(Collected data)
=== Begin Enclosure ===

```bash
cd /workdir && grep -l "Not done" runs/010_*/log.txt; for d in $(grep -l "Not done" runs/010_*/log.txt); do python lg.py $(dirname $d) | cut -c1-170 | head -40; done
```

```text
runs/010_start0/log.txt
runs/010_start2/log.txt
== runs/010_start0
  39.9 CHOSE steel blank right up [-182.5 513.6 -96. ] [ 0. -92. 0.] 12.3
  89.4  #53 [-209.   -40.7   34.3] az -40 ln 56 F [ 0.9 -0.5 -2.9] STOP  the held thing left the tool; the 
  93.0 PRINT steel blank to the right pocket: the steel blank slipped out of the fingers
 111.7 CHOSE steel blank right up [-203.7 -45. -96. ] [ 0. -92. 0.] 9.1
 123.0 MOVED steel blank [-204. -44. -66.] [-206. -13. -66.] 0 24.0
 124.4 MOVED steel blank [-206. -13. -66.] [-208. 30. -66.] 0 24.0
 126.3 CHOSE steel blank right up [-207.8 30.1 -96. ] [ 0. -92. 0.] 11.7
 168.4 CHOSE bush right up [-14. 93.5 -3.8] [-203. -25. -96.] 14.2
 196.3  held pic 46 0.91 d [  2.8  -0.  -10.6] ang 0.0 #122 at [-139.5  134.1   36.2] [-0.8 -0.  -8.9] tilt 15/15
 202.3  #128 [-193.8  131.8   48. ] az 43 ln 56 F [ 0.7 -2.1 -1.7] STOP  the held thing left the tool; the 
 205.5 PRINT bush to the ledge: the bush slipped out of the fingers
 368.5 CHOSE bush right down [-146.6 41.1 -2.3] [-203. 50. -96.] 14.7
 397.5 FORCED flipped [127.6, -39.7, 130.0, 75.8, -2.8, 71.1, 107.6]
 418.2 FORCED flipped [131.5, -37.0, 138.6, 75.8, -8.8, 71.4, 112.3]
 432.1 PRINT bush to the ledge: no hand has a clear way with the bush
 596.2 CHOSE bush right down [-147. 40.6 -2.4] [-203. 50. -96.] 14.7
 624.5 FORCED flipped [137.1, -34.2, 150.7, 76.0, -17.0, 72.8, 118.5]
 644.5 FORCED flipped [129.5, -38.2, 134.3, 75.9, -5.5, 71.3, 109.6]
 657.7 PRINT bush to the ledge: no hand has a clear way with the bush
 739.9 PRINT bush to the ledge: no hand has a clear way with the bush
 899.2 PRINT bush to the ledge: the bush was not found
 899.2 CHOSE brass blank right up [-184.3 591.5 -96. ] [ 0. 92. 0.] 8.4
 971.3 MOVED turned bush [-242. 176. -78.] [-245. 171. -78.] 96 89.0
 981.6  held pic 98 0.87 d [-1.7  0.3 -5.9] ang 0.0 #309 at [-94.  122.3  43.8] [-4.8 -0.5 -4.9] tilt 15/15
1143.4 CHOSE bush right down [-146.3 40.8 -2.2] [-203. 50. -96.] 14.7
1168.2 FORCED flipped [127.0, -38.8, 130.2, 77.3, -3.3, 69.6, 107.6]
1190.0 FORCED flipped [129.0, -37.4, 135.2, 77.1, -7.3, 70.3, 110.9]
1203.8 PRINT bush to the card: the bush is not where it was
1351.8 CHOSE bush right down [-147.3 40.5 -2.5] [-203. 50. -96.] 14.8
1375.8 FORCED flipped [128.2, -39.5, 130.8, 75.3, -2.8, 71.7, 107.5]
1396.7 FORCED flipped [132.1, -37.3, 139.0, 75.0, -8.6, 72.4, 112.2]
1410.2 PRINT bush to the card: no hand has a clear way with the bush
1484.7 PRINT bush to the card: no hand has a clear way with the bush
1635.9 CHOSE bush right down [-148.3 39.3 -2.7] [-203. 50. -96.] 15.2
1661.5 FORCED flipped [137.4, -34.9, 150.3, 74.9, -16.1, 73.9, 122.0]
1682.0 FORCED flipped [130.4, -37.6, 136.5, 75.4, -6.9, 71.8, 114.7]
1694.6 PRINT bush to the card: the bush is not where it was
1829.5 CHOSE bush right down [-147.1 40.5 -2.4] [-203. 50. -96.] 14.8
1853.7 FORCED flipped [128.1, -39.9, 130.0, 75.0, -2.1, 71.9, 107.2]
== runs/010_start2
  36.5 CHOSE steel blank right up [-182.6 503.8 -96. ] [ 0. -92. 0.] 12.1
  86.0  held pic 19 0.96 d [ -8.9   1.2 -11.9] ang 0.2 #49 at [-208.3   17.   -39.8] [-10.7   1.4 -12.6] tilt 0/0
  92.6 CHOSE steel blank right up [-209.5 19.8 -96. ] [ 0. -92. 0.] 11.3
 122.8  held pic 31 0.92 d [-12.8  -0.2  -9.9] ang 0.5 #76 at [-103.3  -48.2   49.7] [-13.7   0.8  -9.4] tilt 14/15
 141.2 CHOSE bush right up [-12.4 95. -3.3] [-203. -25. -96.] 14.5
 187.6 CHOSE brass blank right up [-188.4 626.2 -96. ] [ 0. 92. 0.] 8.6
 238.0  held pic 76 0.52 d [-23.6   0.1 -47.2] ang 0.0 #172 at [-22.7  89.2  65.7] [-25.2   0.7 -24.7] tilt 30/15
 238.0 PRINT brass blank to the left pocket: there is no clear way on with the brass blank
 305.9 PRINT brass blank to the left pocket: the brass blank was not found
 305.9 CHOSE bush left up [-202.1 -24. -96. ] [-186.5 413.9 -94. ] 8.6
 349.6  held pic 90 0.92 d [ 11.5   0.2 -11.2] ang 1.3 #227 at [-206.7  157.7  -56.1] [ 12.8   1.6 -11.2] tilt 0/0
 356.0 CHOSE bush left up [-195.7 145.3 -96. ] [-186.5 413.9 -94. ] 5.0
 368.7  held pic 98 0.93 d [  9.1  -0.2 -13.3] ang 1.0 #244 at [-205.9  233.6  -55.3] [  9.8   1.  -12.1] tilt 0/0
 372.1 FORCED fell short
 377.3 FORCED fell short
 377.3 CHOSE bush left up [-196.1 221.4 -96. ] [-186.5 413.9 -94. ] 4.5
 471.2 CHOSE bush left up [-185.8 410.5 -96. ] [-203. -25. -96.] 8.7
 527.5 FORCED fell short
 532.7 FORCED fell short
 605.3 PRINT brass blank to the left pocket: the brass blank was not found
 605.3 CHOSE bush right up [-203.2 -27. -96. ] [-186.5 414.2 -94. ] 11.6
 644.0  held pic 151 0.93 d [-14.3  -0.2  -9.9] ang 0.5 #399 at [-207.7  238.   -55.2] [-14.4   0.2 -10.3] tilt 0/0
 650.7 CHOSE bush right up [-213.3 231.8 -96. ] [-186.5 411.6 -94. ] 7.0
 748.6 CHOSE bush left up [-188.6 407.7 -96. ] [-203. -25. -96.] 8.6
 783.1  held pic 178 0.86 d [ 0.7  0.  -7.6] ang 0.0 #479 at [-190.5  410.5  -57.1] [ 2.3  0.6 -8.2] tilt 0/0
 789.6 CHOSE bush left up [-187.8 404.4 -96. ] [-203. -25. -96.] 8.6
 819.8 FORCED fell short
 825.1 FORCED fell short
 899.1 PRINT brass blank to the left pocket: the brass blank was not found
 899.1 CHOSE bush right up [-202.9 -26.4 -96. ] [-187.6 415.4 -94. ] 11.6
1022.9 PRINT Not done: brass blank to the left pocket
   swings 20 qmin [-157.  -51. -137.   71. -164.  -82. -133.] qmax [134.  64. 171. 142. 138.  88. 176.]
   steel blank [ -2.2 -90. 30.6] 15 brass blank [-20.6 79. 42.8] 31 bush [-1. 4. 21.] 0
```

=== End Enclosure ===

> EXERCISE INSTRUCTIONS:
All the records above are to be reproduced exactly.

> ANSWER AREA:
```bash
cd /workdir && grep -l "Not done" runs/010_*/log.txt; for d in $(grep -l "Not done" runs/010_*/log.txt); do python lg.py $(dirname $d) | cut -c1-170 | head -40; done
```

```text
runs/010_start0/log.txt
runs/010_start2/log.txt
== runs/010_start0
  39.9 CHOSE steel blank right up [-182.5 513.6 -96. ] [ 0. -92. 0.] 12.3
  89.4  #53 [-209.   -40.7   34.3] az -40 ln 56 F [ 0.9 -0.5 -2.9] STOP  the held thing left the tool; the 
  93.0 PRINT steel blank to the right pocket: the steel blank slipped out of the fingers
 111.7 CHOSE steel blank right up [-203.7 -45. -96. ] [ 0. -92. 0.] 9.1
 123.0 MOVED steel blank [-204. -44. -66.] [-206. -13. -66.] 0 24.0
 124.4 MOVED steel blank [-206. -13. -66.] [-208. 30. -66.] 0 24.0
 126.3 CHOSE steel blank right up [-207.8 30.1 -96. ] [ 0. -92. 0.] 11.7
 168.4 CHOSE bush right up [-14. 93.5 -3.8] [-203. -25. -96.] 14.2
 196.3  held pic 46 0.91 d [  2.8  -0.  -10.6] ang 0.0 #122 at [-139.5  134.1   36.2] [-0.8 -0.  -8.9] tilt 15/15
 202.3  #128 [-193.8  131.8   48. ] az 43 ln 56 F [ 0.7 -2.1 -1.7] STOP  the held thing left the tool; the 
 205.5 PRINT bush to the ledge: the bush slipped out of the fingers
 368.5 CHOSE bush right down [-146.6 41.1 -2.3] [-203. 50. -96.] 14.7
 397.5 FORCED flipped [127.6, -39.7, 130.0, 75.8, -2.8, 71.1, 107.6]
 418.2 FORCED flipped [131.5, -37.0, 138.6, 75.8, -8.8, 71.4, 112.3]
 432.1 PRINT bush to the ledge: no hand has a clear way with the bush
 596.2 CHOSE bush right down [-147. 40.6 -2.4] [-203. 50. -96.] 14.7
 624.5 FORCED flipped [137.1, -34.2, 150.7, 76.0, -17.0, 72.8, 118.5]
 644.5 FORCED flipped [129.5, -38.2, 134.3, 75.9, -5.5, 71.3, 109.6]
 657.7 PRINT bush to the ledge: no hand has a clear way with the bush
 739.9 PRINT bush to the ledge: no hand has a clear way with the bush
 899.2 PRINT bush to the ledge: the bush was not found
 899.2 CHOSE brass blank right up [-184.3 591.5 -96. ] [ 0. 92. 0.] 8.4
 971.3 MOVED turned bush [-242. 176. -78.] [-245. 171. -78.] 96 89.0
 981.6  held pic 98 0.87 d [-1.7  0.3 -5.9] ang 0.0 #309 at [-94.  122.3  43.8] [-4.8 -0.5 -4.9] tilt 15/15
1143.4 CHOSE bush right down [-146.3 40.8 -2.2] [-203. 50. -96.] 14.7
1168.2 FORCED flipped [127.0, -38.8, 130.2, 77.3, -3.3, 69.6, 107.6]
1190.0 FORCED flipped [129.0, -37.4, 135.2, 77.1, -7.3, 70.3, 110.9]
1203.8 PRINT bush to the card: the bush is not where it was
1351.8 CHOSE bush right down [-147.3 40.5 -2.5] [-203. 50. -96.] 14.8
1375.8 FORCED flipped [128.2, -39.5, 130.8, 75.3, -2.8, 71.7, 107.5]
1396.7 FORCED flipped [132.1, -37.3, 139.0, 75.0, -8.6, 72.4, 112.2]
1410.2 PRINT bush to the card: no hand has a clear way with the bush
1484.7 PRINT bush to the card: no hand has a clear way with the bush
1635.9 CHOSE bush right down [-148.3 39.3 -2.7] [-203. 50. -96.] 15.2
1661.5 FORCED flipped [137.4, -34.9, 150.3, 74.9, -16.1, 73.9, 122.0]
1682.0 FORCED flipped [130.4, -37.6, 136.5, 75.4, -6.9, 71.8, 114.7]
1694.6 PRINT bush to the card: the bush is not where it was
1829.5 CHOSE bush right down [-147.1 40.5 -2.4] [-203. 50. -96.] 14.8
1853.7 FORCED flipped [128.1, -39.9, 130.0, 75.0, -2.1, 71.9, 107.2]
== runs/010_start2
  36.5 CHOSE steel blank right up [-182.6 503.8 -96. ] [ 0. -92. 0.] 12.1
  86.0  held pic 19 0.96 d [ -8.9   1.2 -11.9] ang 0.2 #49 at [-208.3   17.   -39.8] [-10.7   1.4 -12.6] tilt 0/0
  92.6 CHOSE steel blank right up [-209.5 19.8 -96. ] [ 0. -92. 0.] 11.3
 122.8  held pic 31 0.92 d [-12.8  -0.2  -9.9] ang 0.5 #76 at [-103.3  -48.2   49.7] [-13.7   0.8  -9.4] tilt 14/15
 141.2 CHOSE bush right up [-12.4 95. -3.3] [-203. -25. -96.] 14.5
 187.6 CHOSE brass blank right up [-188.4 626.2 -96. ] [ 0. 92. 0.] 8.6
 238.0  held pic 76 0.52 d [-23.6   0.1 -47.2] ang 0.0 #172 at [-22.7  89.2  65.7] [-25.2   0.7 -24.7] tilt 30/15
 238.0 PRINT brass blank to the left pocket: there is no clear way on with the brass blank
 305.9 PRINT brass blank to the left pocket: the brass blank was not found
 305.9 CHOSE bush left up [-202.1 -24. -96. ] [-186.5 413.9 -94. ] 8.6
 349.6  held pic 90 0.92 d [ 11.5   0.2 -11.2] ang 1.3 #227 at [-206.7  157.7  -56.1] [ 12.8   1.6 -11.2] tilt 0/0
 356.0 CHOSE bush left up [-195.7 145.3 -96. ] [-186.5 413.9 -94. ] 5.0
 368.7  held pic 98 0.93 d [  9.1  -0.2 -13.3] ang 1.0 #244 at [-205.9  233.6  -55.3] [  9.8   1.  -12.1] tilt 0/0
 372.1 FORCED fell short
 377.3 FORCED fell short
 377.3 CHOSE bush left up [-196.1 221.4 -96. ] [-186.5 413.9 -94. ] 4.5
 471.2 CHOSE bush left up [-185.8 410.5 -96. ] [-203. -25. -96.] 8.7
 527.5 FORCED fell short
 532.7 FORCED fell short
 605.3 PRINT brass blank to the left pocket: the brass blank was not found
 605.3 CHOSE bush right up [-203.2 -27. -96. ] [-186.5 414.2 -94. ] 11.6
 644.0  held pic 151 0.93 d [-14.3  -0.2  -9.9] ang 0.5 #399 at [-207.7  238.   -55.2] [-14.4   0.2 -10.3] tilt 0/0
 650.7 CHOSE bush right up [-213.3 231.8 -96. ] [-186.5 411.6 -94. ] 7.0
 748.6 CHOSE bush left up [-188.6 407.7 -96. ] [-203. -25. -96.] 8.6
 783.1  held pic 178 0.86 d [ 0.7  0.  -7.6] ang 0.0 #479 at [-190.5  410.5  -57.1] [ 2.3  0.6 -8.2] tilt 0/0
 789.6 CHOSE bush left up [-187.8 404.4 -96. ] [-203. -25. -96.] 8.6
 819.8 FORCED fell short
 825.1 FORCED fell short
 899.1 PRINT brass blank to the left pocket: the brass blank was not found
 899.1 CHOSE bush right up [-202.9 -26.4 -96. ] [-187.6 415.4 -94. ] 11.6
1022.9 PRINT Not done: brass blank to the left pocket
   swings 20 qmin [-157.  -51. -137.   71. -164.  -82. -133.] qmax [134.  64. 171. 142. 138.  88. 176.]
   steel blank [ -2.2 -90. 30.6] 15 brass blank [-20.6 79. 42.8] 31 bush [-1. 4. 21.] 0
```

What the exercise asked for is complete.